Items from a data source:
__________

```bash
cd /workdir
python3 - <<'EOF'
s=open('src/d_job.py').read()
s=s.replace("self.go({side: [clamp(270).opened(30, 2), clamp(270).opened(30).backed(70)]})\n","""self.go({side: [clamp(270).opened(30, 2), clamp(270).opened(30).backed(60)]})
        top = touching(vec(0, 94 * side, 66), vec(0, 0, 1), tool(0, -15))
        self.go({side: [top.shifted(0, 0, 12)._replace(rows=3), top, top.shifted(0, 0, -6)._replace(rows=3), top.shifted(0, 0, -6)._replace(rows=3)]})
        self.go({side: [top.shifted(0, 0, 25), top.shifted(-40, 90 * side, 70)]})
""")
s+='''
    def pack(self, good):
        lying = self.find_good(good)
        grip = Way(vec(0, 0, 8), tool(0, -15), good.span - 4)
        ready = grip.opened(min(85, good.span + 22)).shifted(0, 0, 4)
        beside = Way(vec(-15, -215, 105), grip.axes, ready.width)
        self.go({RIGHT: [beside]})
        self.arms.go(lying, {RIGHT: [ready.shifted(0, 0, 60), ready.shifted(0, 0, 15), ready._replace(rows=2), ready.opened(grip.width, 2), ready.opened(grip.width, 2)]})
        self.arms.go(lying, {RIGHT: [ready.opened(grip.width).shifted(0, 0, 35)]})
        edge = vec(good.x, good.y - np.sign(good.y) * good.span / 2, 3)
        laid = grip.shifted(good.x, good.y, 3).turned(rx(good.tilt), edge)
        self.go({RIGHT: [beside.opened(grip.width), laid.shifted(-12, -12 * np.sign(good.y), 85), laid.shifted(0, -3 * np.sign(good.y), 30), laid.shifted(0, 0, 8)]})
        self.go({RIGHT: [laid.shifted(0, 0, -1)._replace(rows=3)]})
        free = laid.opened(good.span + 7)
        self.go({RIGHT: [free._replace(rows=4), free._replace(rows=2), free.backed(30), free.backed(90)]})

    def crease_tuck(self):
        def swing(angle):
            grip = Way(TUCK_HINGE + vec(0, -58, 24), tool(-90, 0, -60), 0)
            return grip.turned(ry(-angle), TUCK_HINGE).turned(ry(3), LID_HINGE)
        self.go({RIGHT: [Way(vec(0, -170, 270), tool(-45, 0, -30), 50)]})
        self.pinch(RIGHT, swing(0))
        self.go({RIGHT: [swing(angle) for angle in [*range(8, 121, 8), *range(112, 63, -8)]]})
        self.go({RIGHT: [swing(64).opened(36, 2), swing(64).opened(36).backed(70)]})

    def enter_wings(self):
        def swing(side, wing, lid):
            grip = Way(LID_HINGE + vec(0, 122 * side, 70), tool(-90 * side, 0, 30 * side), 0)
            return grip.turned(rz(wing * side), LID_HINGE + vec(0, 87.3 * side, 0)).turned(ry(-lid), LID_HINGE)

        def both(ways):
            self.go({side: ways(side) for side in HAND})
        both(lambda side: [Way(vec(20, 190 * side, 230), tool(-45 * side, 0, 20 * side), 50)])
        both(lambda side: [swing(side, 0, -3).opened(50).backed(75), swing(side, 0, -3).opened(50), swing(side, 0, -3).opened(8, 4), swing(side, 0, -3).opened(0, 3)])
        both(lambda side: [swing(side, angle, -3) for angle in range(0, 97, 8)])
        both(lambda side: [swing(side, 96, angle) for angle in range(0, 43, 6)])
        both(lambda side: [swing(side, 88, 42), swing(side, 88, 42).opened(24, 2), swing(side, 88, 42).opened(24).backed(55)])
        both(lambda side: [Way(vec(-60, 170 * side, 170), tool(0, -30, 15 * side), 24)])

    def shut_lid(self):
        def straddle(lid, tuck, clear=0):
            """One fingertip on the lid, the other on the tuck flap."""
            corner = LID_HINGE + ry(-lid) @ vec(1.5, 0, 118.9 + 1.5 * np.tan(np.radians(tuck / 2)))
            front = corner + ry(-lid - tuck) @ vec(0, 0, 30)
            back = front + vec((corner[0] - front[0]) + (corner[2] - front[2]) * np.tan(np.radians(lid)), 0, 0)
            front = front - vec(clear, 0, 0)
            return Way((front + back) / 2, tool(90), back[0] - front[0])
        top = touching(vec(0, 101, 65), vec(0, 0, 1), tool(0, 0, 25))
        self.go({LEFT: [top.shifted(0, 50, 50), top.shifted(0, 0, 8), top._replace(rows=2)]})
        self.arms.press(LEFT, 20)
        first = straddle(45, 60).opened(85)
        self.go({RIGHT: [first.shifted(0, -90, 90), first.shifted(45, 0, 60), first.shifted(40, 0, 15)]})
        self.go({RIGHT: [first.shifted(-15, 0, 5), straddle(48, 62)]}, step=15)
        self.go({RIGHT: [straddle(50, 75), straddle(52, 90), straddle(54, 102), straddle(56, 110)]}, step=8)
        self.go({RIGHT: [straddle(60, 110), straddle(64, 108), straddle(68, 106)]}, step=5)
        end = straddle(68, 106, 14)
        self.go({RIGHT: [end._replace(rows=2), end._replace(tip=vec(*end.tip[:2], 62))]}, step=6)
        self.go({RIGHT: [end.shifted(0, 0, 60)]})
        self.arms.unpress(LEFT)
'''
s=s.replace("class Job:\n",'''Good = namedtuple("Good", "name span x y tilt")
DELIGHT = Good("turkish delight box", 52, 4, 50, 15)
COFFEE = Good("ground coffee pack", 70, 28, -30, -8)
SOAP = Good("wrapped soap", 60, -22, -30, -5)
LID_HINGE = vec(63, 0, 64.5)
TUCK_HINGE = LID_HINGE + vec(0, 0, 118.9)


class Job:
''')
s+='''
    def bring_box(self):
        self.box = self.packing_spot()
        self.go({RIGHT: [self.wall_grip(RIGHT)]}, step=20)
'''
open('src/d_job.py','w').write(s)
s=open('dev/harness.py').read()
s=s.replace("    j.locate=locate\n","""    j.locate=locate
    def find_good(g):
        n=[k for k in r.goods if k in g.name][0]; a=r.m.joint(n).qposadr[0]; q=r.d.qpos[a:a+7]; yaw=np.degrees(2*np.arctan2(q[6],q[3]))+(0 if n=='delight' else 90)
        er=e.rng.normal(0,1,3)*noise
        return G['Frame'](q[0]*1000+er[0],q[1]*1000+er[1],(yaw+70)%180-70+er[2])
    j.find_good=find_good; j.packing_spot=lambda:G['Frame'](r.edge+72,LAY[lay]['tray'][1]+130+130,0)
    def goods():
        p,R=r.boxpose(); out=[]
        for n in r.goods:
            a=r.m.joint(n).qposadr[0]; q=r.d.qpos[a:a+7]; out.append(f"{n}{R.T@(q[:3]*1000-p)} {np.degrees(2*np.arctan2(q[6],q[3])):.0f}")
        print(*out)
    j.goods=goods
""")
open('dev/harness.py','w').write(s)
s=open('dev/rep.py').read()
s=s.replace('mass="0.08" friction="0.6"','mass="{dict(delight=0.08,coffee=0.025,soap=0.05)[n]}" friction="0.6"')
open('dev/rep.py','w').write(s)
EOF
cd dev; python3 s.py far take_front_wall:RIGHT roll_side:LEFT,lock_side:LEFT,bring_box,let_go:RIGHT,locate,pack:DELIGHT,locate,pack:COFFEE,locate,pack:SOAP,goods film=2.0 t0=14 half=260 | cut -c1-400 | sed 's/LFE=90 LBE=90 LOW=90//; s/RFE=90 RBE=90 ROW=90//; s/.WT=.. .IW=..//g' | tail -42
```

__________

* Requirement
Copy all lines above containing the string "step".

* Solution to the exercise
        self.go({RIGHT: [first.shifted(-15, 0, 5), straddle(48, 62)]}, step=15)
        self.go({RIGHT: [straddle(50, 75), straddle(52, 90), straddle(54, 102), straddle(56, 110)]}, step=8)
        self.go({RIGHT: [straddle(60, 110), straddle(64, 108), straddle(68, 106)]}, step=5)
        self.go({RIGHT: [end._replace(rows=2), end._replace(tip=vec(*end.tip[:2], 62))]}, step=6)
        self.go({RIGHT: [self.wall_grip(RIGHT)]}, step=20)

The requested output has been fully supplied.